Mampu Ekonomi Syariah Menggantikan Kapitalisme?

Mampukah Ekonomi Syariah Menggantikan Kapitalisme?

Sistem ekonomi syariah yang dimotori oleh perbankan syariah sekarang sedang naik daun. Hampir semua bank memiliki divisi syariahnya. Perbankan ini juga disinyalir tahan uji, karena menerapkan sistem tanpa riba dan hampir 100% bergerak di sektor riil. Benarkah sistem ini bisa menantang kapitalisme?
Kapitalisme mengalami cobaan berat. Krisis telah berlangsung berkali-kali mendera sistem ini. Sistem ini terlihat tidak stabil. Krisis ini dianggap sebagai kegagalan. Wajar saja berbagai pihak mulai mencari sistem alternatif.
Kebetulan sekali sistem perbankan dalam kapitalisme menggunakan ’sistem bagi hasil’ yang nilai bagi hasilnya ditetapkan di depan. Dan ini dinamakan riba. Kemudian dengan mudahnya orang menuding riba inilah sebagai penyebab kegagalan kapitalisme.

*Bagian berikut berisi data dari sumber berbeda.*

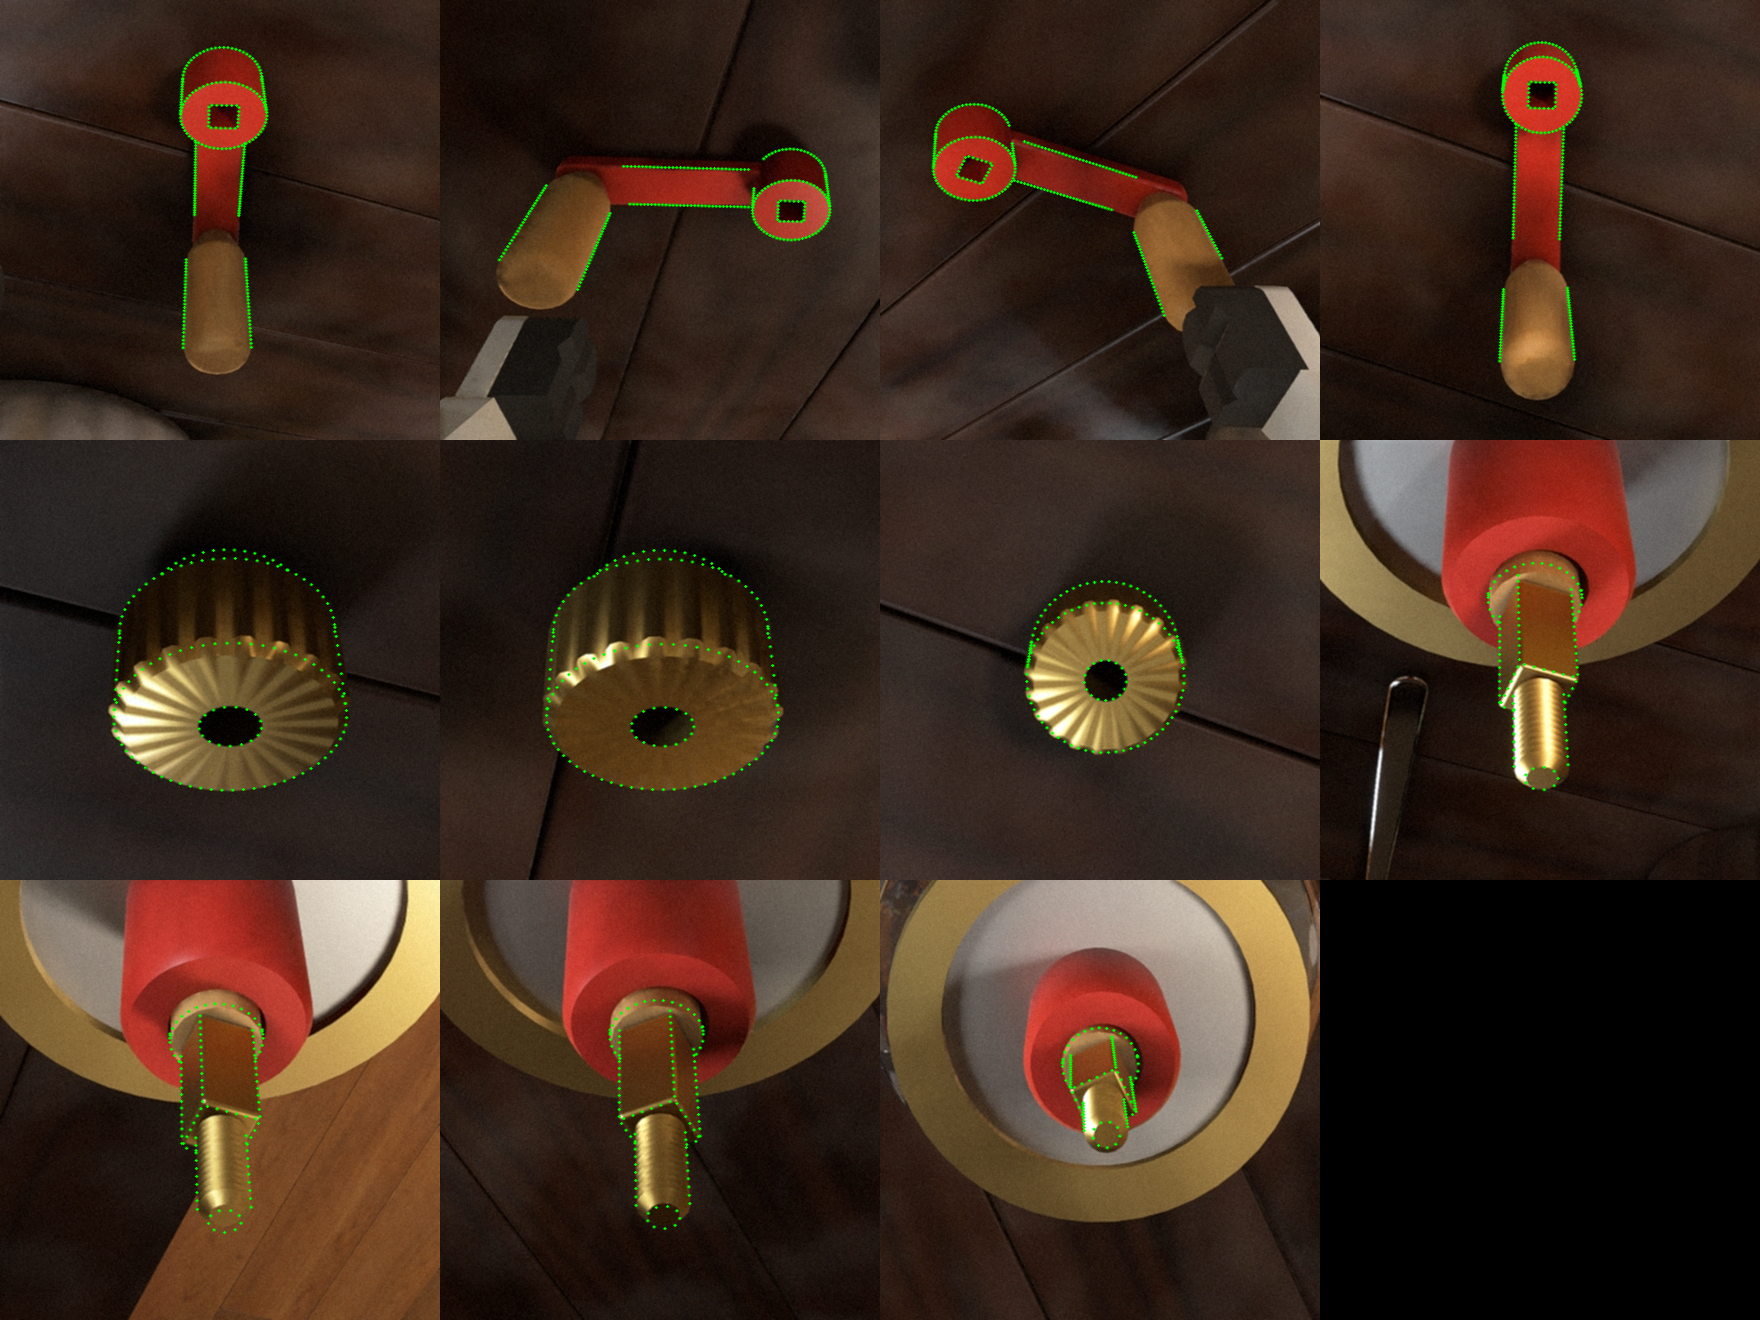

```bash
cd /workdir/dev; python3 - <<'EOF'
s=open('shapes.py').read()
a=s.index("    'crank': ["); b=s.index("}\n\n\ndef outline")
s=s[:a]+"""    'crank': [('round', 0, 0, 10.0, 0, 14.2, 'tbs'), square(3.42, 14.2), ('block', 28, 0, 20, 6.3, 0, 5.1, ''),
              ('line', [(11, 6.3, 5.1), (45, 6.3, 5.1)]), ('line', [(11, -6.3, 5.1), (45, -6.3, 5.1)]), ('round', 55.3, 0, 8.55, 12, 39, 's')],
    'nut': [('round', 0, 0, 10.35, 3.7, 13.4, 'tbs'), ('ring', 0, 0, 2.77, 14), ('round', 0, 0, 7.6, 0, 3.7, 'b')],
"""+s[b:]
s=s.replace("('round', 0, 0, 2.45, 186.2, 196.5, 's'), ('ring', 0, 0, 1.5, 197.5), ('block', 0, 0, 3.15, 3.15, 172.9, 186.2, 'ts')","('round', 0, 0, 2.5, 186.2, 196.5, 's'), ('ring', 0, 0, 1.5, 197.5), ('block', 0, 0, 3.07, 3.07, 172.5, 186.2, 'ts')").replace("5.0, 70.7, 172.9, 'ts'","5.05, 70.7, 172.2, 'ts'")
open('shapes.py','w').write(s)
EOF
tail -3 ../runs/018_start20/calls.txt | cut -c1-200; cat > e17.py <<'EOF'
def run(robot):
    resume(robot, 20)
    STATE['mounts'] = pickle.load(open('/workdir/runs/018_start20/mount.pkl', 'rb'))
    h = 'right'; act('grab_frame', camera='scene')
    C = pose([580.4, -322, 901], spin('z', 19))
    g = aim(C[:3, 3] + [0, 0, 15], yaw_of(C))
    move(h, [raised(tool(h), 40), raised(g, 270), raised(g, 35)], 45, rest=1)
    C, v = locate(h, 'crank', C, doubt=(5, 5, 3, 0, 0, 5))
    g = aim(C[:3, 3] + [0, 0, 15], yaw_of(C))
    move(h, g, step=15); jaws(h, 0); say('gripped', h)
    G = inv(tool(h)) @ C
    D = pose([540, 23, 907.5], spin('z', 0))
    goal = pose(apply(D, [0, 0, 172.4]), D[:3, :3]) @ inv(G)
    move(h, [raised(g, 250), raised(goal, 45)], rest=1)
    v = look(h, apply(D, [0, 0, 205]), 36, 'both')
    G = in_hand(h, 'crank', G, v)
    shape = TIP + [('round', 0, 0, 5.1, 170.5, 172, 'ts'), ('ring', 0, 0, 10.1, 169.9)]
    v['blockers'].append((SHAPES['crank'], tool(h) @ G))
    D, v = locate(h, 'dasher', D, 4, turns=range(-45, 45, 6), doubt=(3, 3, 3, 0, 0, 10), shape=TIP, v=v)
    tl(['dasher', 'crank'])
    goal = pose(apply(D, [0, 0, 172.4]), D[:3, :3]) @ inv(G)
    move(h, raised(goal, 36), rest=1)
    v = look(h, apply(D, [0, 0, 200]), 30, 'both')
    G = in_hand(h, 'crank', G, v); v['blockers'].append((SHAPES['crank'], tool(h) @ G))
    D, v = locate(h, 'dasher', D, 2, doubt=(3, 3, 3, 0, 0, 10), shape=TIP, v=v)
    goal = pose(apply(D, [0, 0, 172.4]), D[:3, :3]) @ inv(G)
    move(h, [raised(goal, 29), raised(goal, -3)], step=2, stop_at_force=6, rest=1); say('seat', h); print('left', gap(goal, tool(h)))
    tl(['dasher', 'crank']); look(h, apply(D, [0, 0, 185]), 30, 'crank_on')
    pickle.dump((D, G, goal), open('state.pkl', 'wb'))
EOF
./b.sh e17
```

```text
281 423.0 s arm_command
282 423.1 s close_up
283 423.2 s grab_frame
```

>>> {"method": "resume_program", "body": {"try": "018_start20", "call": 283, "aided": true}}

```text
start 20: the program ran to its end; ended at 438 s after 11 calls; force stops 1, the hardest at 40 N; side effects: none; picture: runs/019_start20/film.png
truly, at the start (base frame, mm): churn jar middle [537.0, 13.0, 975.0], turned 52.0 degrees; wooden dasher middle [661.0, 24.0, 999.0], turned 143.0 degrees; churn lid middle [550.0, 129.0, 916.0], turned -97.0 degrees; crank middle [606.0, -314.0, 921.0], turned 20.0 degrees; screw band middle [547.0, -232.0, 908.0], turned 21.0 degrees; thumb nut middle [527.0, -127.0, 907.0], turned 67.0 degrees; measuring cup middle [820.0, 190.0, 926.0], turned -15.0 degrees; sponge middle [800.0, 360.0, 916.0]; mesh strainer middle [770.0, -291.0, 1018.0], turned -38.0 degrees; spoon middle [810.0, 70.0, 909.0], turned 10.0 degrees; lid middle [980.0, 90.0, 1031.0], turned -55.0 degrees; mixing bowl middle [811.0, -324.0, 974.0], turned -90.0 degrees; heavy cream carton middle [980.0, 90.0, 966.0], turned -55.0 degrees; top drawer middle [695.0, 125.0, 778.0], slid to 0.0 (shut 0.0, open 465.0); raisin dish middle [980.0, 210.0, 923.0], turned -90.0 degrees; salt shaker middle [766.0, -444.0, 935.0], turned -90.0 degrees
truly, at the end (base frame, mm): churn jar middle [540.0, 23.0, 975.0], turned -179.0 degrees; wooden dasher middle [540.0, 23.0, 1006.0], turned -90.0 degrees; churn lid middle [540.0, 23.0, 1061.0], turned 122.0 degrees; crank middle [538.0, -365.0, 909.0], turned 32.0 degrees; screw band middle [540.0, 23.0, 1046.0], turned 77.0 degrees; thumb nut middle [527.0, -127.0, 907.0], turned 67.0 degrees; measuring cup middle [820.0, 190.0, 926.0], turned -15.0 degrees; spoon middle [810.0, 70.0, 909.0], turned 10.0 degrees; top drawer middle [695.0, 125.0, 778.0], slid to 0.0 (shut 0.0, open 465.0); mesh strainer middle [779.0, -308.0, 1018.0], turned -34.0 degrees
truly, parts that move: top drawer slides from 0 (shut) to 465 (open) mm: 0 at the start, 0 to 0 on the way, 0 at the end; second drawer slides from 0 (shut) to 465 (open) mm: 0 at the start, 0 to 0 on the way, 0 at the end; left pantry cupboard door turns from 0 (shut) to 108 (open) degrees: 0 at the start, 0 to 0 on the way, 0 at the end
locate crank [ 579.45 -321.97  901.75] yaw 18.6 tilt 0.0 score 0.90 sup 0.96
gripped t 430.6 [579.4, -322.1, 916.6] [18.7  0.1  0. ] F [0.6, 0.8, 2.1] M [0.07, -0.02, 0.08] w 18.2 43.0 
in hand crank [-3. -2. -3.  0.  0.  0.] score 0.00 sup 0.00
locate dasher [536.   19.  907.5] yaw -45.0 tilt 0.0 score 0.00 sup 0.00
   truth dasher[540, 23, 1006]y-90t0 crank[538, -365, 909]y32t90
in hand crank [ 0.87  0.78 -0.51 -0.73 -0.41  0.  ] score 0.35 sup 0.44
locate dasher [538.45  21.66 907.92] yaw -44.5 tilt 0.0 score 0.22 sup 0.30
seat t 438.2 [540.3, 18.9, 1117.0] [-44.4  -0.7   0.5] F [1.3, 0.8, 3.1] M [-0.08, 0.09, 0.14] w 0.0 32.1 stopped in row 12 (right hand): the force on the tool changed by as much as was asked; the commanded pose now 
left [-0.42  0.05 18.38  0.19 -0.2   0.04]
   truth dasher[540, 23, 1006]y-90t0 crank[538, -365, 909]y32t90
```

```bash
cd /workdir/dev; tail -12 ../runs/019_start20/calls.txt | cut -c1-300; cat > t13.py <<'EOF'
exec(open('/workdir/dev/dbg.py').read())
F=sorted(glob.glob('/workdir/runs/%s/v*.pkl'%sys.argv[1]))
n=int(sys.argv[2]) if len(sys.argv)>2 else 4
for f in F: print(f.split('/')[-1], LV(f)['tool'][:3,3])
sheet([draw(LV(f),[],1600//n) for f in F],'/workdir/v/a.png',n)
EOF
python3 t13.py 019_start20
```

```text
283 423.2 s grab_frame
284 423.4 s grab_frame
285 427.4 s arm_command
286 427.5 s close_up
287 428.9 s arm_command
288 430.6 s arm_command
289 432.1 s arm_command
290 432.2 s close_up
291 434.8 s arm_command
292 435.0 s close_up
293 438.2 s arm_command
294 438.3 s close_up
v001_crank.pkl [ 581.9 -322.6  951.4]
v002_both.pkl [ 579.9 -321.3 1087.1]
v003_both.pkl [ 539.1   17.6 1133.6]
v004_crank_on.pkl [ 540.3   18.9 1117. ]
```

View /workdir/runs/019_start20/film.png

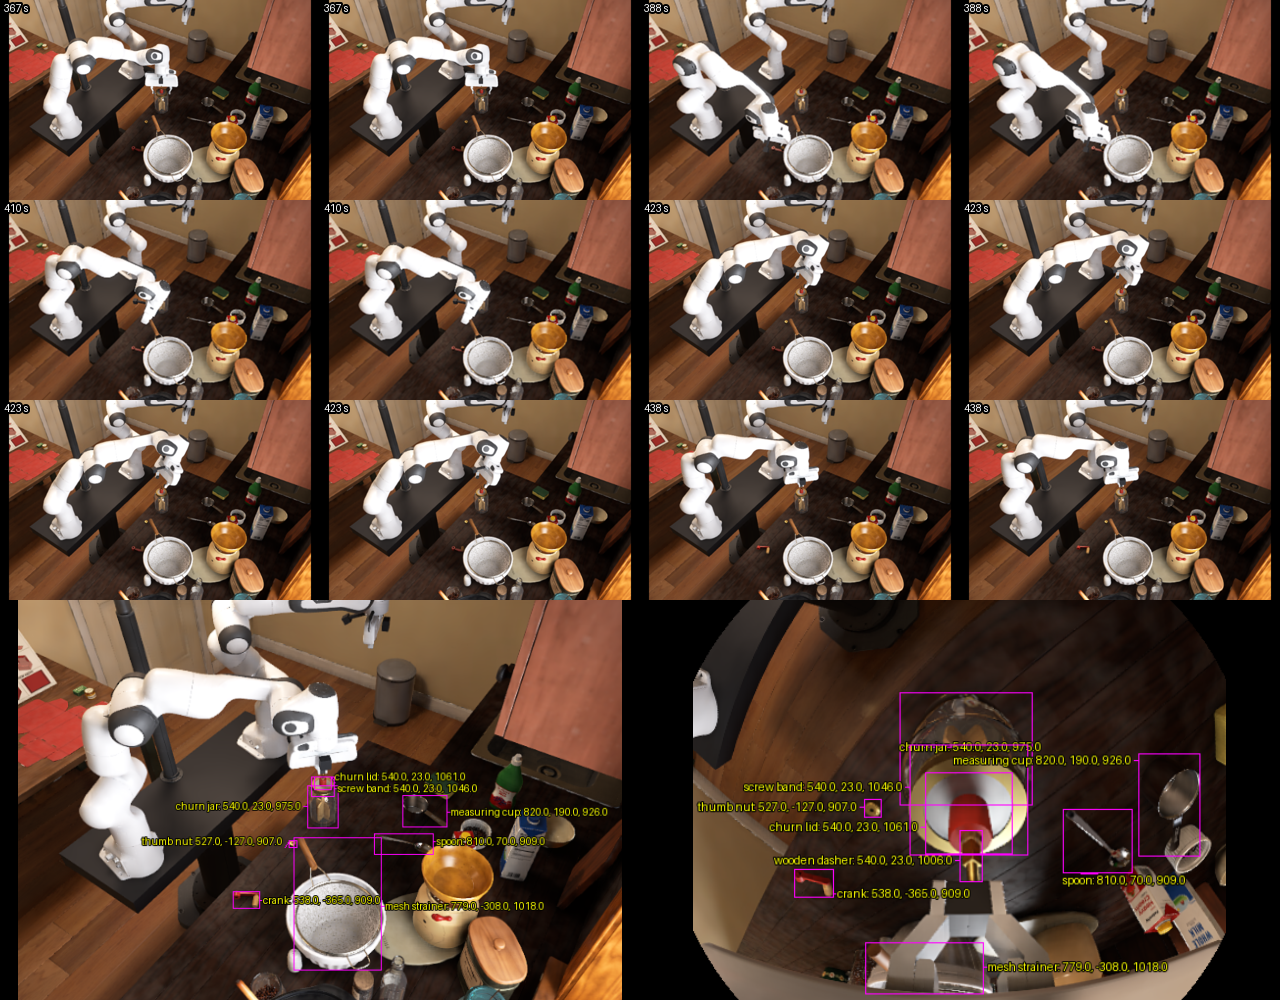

Ada berbagai wawasan yang perlu dikembangkan dalam menyikapi pengembangan ekonomi syariah termasuk perbankan syariah dengan menarik pelajaran berharga dari sistem kapitalisme yang pada banyak hal sistem ini berhasil menyejahterakan rakyat.
* * *
Saya teringat pelajaran di buku biologi SMP tentang keseimbangan ekosistem. Di dunia ini sudah takdirnya serigala memangsa rusa. Namun sekitar tahun 1960 an di Amerika Serikat, terjadi gerakan pencinta rusa yang bertekad untuk melindungi rusa dari serigala pemangsa. Usaha ini berhasil, banyak serigala mati tertembak sehingga banyak rusa bisa selamat.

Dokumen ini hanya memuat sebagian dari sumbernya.